Diplomatic considerations

Such strikes were not conducted in a vacuum. Diplomatically, allied capitals must weigh: the reaction of regional states; the risk to global commerce (notably energy markets and shipping through the Strait of Hormuz); NATO and broader coalition reactions; and the messaging to international institutions and partners. Prior outreach — quiet conversations with Gulf states, NATO partners, and major powers — is standard practice to limit unintended escalation and to preserve humanitarian and evacuation corridors where needed.

At the same time, overt strikes complicate ongoing diplomacy. They narrow political space for negotiated solutions and can harden domestic constituencies in Tehran against compromise.

Regional implications

The immediate region experienced spillovers: missile and drone retaliations, threats to bases hosting foreign troops, and disruptions to civilian aviation and shipping. Proxy actors aligned with Tehran may undertake asymmetric attacks on diplomatic, commercial or energy infrastructure across the Middle East. Economically, the risk premium on oil and insurance spiked, with direct implications for global markets. Politically, the strikes may accelerate realignment pressures among smaller Gulf states, which must choose between public neutrality, tacit support, or active cooperation with one side.

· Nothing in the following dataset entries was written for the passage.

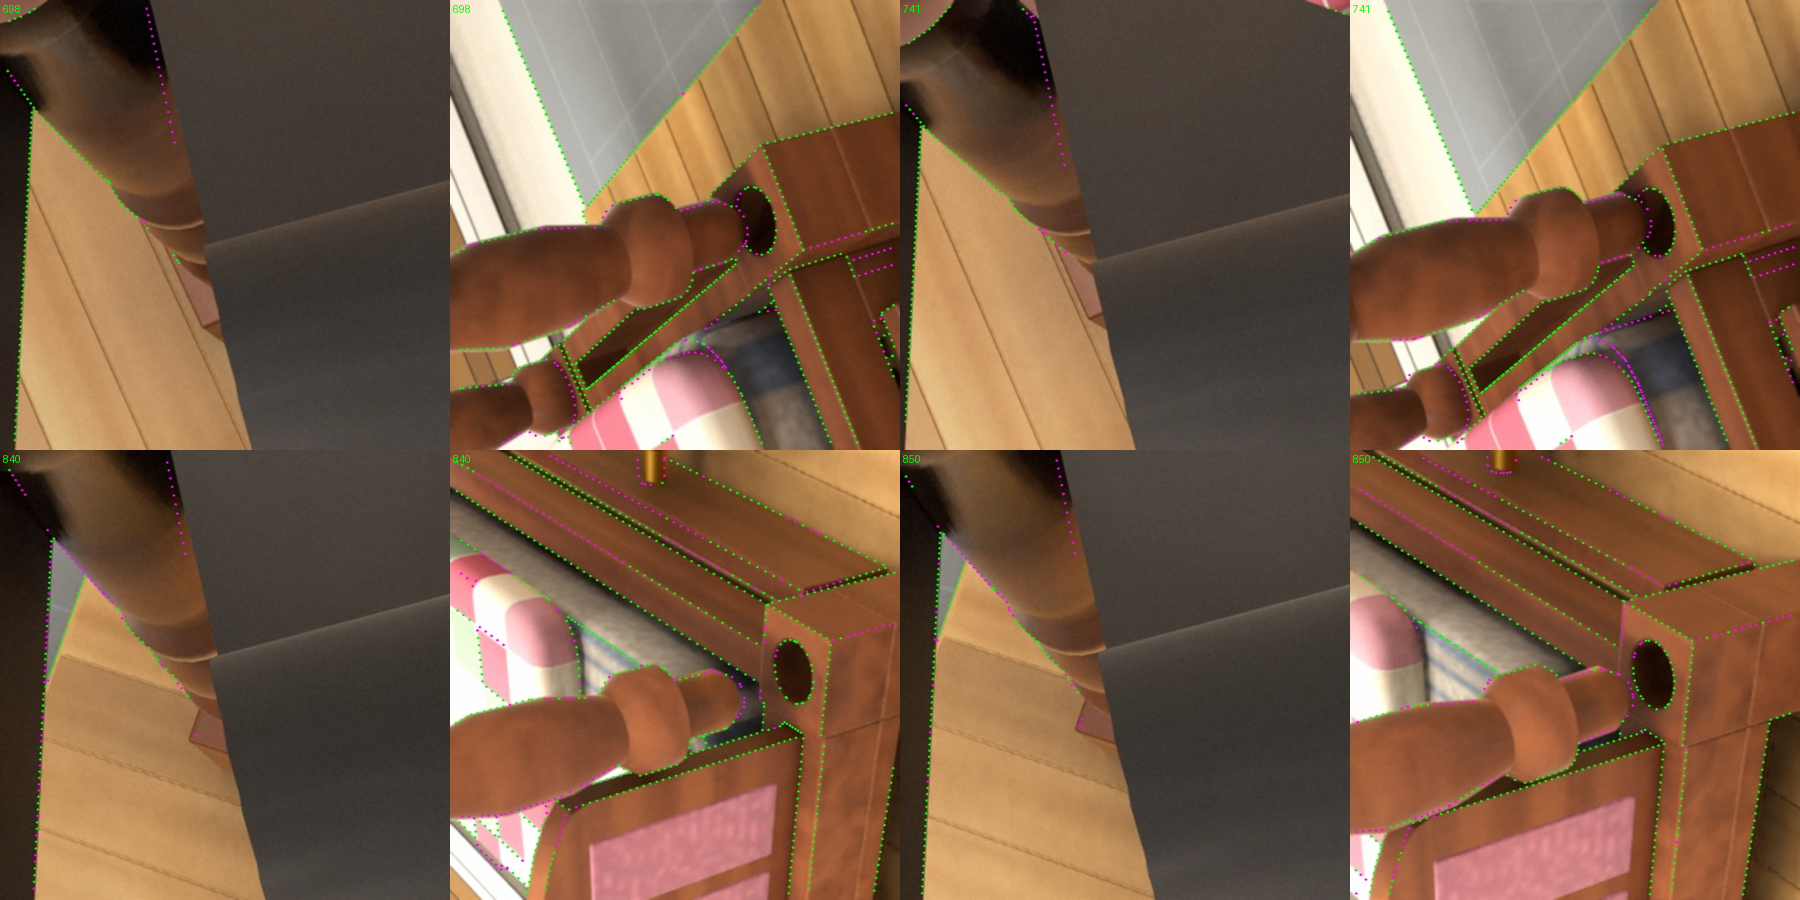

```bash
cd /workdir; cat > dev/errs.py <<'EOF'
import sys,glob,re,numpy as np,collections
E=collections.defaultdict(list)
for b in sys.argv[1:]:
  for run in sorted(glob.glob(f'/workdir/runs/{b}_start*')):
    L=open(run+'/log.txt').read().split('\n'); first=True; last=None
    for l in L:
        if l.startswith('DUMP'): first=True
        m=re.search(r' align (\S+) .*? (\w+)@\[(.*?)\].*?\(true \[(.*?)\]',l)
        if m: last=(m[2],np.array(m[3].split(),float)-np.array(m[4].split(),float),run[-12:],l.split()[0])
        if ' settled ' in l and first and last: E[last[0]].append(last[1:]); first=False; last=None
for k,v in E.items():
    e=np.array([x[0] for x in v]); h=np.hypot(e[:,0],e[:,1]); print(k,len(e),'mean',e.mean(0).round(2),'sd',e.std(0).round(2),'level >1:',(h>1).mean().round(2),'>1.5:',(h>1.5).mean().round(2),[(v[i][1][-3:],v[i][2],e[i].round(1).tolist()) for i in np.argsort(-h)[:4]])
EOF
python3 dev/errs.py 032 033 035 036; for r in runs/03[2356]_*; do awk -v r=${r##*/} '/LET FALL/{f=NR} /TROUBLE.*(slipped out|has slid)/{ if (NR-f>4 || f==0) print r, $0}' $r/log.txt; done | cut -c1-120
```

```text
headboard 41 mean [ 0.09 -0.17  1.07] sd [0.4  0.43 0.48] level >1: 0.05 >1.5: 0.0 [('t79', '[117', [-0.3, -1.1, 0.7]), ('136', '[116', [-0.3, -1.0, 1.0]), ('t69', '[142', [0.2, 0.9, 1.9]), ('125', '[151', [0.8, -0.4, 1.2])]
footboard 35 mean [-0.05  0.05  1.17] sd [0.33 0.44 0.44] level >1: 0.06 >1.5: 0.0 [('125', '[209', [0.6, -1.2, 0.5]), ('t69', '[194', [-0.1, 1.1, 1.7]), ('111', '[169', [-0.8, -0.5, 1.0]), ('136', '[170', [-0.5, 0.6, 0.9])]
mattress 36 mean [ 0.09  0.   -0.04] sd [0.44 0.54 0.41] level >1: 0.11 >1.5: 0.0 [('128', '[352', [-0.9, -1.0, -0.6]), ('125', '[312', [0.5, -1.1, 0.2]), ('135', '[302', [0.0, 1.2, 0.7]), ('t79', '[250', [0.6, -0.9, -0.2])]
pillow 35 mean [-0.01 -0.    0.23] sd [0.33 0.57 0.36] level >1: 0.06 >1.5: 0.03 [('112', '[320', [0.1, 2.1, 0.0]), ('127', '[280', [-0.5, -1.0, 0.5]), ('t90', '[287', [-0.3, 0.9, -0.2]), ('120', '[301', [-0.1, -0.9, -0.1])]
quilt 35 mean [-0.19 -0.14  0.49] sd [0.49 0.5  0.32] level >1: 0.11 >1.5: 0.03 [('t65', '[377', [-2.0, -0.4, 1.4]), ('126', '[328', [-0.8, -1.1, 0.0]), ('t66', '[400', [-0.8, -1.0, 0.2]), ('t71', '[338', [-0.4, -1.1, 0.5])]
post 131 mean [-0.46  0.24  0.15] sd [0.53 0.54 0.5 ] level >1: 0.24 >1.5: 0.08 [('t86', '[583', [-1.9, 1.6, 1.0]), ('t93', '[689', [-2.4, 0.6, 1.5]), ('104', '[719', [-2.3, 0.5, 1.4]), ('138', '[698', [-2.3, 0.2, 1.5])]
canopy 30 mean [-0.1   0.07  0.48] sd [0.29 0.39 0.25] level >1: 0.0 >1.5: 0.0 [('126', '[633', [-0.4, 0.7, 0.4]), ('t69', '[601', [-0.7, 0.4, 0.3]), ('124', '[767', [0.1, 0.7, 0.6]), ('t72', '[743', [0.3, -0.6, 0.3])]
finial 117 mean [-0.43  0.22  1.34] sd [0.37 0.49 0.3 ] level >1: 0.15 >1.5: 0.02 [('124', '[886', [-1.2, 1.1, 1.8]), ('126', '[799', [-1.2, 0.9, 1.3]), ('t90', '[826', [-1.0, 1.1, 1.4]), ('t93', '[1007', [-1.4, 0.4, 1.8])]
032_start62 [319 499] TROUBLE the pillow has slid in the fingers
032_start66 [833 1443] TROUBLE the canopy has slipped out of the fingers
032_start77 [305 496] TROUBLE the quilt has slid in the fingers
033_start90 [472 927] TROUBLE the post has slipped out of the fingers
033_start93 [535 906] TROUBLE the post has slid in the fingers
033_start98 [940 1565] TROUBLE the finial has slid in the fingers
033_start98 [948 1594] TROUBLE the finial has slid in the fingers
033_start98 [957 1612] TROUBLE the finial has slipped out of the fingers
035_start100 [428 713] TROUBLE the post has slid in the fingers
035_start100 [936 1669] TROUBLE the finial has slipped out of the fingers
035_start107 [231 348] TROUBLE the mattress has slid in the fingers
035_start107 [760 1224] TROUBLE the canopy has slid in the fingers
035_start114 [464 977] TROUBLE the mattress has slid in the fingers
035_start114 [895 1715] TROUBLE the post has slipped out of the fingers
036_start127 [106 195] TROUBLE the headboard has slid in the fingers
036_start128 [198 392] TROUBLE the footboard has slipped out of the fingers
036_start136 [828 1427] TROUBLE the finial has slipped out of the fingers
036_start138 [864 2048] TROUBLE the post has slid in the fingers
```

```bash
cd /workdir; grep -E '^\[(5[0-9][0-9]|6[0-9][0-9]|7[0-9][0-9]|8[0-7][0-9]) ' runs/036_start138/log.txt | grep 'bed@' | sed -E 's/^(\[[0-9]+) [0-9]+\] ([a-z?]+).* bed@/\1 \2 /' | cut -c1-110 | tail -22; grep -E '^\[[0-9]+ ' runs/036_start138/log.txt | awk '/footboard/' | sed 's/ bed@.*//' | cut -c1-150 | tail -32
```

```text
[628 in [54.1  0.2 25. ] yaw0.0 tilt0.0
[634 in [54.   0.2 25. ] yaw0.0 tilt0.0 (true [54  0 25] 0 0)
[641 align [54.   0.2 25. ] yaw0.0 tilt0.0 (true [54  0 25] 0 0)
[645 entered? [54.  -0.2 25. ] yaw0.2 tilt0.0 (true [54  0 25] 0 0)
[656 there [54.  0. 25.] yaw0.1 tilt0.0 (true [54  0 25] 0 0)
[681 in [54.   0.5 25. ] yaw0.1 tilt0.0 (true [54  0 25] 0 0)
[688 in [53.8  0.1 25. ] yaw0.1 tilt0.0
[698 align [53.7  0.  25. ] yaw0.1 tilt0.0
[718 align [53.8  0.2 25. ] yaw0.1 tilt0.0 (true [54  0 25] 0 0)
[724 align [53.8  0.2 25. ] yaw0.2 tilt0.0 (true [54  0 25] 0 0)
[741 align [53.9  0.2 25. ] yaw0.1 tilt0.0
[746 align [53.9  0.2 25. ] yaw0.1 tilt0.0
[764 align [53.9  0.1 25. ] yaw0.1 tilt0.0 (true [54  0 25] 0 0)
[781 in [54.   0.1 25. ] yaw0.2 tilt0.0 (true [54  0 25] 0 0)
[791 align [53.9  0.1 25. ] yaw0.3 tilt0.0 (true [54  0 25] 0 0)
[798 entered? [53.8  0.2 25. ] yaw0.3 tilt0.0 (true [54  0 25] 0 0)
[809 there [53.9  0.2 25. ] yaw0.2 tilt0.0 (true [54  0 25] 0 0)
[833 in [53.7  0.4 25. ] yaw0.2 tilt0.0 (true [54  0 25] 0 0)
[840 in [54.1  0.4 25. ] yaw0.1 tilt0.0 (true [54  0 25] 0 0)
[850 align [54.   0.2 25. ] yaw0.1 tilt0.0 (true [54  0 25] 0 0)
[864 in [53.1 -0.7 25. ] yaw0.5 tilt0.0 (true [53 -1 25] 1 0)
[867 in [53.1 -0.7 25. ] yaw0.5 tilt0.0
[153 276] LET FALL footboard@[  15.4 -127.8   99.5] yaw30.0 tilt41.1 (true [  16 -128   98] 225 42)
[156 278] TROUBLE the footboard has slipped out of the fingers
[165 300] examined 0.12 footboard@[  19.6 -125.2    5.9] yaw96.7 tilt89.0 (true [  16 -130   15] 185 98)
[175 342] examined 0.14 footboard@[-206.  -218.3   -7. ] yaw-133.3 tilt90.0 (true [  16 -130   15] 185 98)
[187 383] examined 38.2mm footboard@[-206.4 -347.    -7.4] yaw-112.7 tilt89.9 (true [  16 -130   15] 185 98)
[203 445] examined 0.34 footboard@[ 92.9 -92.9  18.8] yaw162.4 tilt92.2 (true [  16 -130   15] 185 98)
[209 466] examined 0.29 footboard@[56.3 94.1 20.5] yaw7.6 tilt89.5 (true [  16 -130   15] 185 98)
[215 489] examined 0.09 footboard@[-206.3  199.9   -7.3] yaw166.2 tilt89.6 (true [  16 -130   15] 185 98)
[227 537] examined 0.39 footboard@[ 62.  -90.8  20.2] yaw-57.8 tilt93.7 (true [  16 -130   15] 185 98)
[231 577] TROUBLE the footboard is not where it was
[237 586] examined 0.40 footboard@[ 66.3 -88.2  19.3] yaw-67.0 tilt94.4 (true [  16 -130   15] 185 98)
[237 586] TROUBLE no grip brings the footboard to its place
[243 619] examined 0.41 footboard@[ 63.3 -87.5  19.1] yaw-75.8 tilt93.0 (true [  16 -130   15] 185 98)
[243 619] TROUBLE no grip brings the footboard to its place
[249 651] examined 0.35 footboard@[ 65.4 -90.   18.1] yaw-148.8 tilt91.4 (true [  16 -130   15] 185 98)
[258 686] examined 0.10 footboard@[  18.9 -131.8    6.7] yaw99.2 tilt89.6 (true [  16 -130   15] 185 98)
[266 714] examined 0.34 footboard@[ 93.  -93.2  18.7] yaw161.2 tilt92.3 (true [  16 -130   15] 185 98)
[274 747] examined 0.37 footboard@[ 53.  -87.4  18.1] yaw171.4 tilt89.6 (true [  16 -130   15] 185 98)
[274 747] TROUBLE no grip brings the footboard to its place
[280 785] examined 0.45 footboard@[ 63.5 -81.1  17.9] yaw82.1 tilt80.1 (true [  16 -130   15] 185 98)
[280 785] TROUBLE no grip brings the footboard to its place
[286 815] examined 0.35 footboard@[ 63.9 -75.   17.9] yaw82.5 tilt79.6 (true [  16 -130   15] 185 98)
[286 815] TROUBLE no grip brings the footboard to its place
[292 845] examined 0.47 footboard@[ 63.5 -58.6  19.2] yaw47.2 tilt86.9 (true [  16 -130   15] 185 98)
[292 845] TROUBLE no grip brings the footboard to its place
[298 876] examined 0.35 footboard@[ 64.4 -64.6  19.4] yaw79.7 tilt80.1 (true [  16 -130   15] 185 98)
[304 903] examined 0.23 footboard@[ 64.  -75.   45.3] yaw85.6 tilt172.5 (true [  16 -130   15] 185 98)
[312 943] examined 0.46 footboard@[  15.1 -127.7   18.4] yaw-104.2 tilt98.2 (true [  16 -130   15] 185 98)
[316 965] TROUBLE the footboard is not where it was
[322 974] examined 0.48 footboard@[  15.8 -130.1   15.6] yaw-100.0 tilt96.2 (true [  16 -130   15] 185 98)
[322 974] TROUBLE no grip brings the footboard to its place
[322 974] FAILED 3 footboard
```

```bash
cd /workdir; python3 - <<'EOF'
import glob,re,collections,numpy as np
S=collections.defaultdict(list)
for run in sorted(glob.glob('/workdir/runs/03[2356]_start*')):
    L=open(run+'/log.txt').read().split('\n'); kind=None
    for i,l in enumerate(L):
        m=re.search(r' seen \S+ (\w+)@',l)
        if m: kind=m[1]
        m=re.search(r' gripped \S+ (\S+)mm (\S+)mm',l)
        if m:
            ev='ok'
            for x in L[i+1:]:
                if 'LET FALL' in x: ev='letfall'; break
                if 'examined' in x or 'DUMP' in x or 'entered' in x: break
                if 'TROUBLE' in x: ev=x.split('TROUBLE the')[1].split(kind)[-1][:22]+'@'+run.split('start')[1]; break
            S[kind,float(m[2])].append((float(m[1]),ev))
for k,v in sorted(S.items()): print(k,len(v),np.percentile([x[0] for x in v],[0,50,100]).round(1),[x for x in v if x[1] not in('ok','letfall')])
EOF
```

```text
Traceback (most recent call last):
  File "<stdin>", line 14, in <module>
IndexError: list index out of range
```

International law and ethical questions

The strikes raise several legal and ethical questions that deserve sober attention:

  • Use of force: Under the UN Charter, states may use force in self‑defense against an armed attack or with UN authorization. Allies frame such strikes as necessary to eliminate imminent threats; critics argue that pre‑emptive or regime‑targeted operations risk exceeding defensive justifications. The legal threshold for imminence and proportionality will be central to debates among international lawyers.
  • Civilian harm and distinction: Even precise strikes against military infrastructure carry the risk of collateral civilian casualties. International humanitarian law requires feasible precautions to minimize such harm and to investigate and remediate when loss of civilian life occurs.
  • Regime change intentions: Public messaging that suggests political outcomes inside another state complicates the legal and moral calculus; actions intended to topple a government touch on sovereignty and may violate norms against intervention in domestic politics.

These questions are not academic. They shape international legitimacy and post‑conflict recovery.

Potential consequences — a practical list

  • Short term: intensified missile and proxy attacks, disruptions to regional trade, spikes in energy prices, refugee flows and humanitarian needs.
  • Medium term: prolonged low‑intensity conflict across multiple theatres (sea lanes, cyber, asymmetric attacks), and increased pressure on partner states to pick sides.
  • Long term: either a significant degradation of Iran’s nuclear/missile capability if follow‑through is comprehensive — or renewed incentives for clandestine programs and asymmetric counters if Tehran survives and adapts.

Which path unfolds will depend on follow‑on political choices, the resiliency of Iranian systems, and whether a credible diplomatic framework emerges that alters Tehran’s strategic calculus.

Conclusion

Operation "Epic Fury" marks a stark inflection point in a decades‑old contest. Militarily, it leverages allied capabilities in a concentrated way; politically and legally, it opens hard debates about necessity, proportionality and the limits of force. As I watch this unfold, I am struck by the fragility of the line between tactical success and strategic quagmire: degrading an adversary’s capacity is one thing; producing a durable, legitimate peace is quite another. The path forward will demand clear political objectives, honest accounting of risks, and sustained international engagement to prevent a wider, protracted conflagration.